Patients wear TV goggles to watch shows during surgery
AN NHS hospital is offering patients video headsets so they can watch their favourite television programmes to distract them during operations.
The Royal Bournemouth Hospital is understood to be the first in the UK to provide hi-tech goggles that allow people to access streaming services such as Netflix and BBC iplayer.
The technology is being trialled for six months and will be made available for patients undergoing procedures under local anaesthetic.
Medical staff said the goggles could help reduce anxiety for people during their operations and help free up hospital beds, potentially saving thousands of pounds for the NHS.

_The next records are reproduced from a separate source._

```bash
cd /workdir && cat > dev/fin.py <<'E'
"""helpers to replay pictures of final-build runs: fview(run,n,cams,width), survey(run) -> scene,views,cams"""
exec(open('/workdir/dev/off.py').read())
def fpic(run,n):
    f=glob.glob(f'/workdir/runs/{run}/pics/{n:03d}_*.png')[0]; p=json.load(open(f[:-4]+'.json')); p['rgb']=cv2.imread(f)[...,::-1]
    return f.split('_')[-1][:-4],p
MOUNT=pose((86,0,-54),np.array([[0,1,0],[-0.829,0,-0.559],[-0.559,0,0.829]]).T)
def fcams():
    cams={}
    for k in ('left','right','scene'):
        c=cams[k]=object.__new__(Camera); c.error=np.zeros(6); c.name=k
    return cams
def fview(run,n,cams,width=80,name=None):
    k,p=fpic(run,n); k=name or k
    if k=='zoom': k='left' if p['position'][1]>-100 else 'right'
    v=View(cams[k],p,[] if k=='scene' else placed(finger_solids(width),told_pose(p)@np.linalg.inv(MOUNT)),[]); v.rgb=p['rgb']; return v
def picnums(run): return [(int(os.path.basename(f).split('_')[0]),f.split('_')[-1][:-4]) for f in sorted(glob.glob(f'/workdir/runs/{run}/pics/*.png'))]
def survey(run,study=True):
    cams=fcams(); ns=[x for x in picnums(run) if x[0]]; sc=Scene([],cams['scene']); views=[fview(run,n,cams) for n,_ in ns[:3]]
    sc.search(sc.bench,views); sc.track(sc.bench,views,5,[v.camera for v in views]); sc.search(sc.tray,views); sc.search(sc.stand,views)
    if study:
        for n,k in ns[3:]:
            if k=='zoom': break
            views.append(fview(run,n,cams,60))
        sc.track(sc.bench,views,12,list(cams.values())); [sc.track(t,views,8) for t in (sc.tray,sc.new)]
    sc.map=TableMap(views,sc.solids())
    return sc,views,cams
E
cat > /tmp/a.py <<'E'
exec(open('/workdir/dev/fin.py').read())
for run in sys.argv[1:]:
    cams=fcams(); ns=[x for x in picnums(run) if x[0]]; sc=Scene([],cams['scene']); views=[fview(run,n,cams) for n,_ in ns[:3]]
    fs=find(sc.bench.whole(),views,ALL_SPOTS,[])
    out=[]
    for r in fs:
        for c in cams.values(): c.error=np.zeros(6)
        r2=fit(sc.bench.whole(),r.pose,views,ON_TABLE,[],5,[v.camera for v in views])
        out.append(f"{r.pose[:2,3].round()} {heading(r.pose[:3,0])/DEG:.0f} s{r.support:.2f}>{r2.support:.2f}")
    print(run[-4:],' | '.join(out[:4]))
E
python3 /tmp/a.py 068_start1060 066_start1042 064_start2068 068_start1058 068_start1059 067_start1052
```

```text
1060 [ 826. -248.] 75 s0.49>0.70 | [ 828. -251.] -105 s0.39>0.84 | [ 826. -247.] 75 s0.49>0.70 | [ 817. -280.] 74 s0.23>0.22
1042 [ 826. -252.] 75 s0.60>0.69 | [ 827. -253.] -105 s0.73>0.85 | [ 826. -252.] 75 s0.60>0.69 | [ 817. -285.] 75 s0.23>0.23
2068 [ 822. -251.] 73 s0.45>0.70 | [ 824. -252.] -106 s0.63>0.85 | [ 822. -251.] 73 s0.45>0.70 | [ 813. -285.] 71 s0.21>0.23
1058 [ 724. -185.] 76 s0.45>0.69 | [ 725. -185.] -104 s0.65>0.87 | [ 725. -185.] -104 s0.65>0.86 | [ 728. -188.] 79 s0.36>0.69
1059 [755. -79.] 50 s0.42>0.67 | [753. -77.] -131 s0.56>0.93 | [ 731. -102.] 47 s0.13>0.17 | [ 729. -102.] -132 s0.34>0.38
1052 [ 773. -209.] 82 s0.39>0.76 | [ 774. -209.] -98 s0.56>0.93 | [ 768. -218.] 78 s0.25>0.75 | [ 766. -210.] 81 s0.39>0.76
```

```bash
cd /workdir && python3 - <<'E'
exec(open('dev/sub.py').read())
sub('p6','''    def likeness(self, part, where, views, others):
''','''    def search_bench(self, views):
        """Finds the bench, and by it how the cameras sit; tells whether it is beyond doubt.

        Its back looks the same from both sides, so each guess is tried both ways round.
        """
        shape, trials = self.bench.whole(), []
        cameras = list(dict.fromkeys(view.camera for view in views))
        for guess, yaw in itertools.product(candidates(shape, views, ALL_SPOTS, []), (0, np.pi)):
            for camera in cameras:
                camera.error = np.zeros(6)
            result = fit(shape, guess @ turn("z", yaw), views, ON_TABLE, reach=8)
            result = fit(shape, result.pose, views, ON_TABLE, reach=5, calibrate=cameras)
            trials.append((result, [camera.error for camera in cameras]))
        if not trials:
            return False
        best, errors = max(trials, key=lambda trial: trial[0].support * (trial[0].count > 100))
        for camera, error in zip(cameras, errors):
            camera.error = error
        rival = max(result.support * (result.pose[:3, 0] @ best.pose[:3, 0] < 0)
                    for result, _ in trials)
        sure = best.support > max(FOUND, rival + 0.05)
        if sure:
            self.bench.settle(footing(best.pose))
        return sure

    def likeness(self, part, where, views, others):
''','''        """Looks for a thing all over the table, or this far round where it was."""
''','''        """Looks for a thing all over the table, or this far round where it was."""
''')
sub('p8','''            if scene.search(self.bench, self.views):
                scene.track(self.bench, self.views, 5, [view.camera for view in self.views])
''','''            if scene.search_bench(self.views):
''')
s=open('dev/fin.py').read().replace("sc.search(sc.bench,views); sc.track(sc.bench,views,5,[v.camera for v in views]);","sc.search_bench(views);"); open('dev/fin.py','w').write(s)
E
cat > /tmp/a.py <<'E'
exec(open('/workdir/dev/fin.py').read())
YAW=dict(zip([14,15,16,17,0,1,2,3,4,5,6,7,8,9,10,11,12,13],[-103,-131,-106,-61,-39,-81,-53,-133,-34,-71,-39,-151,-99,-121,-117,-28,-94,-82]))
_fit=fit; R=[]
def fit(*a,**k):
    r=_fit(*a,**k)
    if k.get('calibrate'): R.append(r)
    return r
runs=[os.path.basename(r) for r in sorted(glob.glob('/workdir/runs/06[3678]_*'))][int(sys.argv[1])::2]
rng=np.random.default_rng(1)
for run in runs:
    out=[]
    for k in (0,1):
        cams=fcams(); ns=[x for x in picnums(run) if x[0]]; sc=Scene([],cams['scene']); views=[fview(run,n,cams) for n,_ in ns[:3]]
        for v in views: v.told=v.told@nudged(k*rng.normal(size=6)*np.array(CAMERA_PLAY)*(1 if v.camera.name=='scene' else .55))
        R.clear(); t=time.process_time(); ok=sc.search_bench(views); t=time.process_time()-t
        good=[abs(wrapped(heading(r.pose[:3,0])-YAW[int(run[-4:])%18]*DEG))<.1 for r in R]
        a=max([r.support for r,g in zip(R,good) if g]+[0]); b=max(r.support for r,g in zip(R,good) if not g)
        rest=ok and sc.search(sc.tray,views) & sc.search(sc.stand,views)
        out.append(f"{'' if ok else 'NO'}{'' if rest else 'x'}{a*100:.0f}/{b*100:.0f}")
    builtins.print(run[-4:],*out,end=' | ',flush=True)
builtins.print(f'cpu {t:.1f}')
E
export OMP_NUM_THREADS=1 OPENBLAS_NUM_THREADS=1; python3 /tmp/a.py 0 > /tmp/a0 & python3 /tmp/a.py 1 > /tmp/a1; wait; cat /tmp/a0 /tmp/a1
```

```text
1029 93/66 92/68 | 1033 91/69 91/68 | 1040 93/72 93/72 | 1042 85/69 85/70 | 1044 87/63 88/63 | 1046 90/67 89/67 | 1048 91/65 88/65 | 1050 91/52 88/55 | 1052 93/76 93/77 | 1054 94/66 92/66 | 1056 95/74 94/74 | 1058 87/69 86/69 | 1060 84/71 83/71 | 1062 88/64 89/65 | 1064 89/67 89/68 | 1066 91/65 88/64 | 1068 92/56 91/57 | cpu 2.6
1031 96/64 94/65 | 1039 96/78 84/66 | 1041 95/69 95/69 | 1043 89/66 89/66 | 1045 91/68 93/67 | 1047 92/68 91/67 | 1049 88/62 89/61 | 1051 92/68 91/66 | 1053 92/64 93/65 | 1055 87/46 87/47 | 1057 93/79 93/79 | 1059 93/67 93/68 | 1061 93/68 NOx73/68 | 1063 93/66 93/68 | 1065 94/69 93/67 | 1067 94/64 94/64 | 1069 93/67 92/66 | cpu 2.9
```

Clare Bent, a radiologist, said: “We are hoping that using the video goggles will keep them distracted during procedures that can take between two and three hours and reduce the need for intravenous sedation.
“Sedation makes the patients sleepy and more relaxed but it can take more than six hours for someone to recover enough to be allowed to go home.
“Often they will stay in overnight. But having a procedure under just local anaesthetic means a patient can be discharged after one or two hours.
“So we hope these video goggles will free up sedation nurses who have to be there, as well as making more bed space available.”
Currently, two pairs of the £1,000 goggles are being used in the endoscopy unit, but could be rolled out across other specialist wards if the trial proves successful.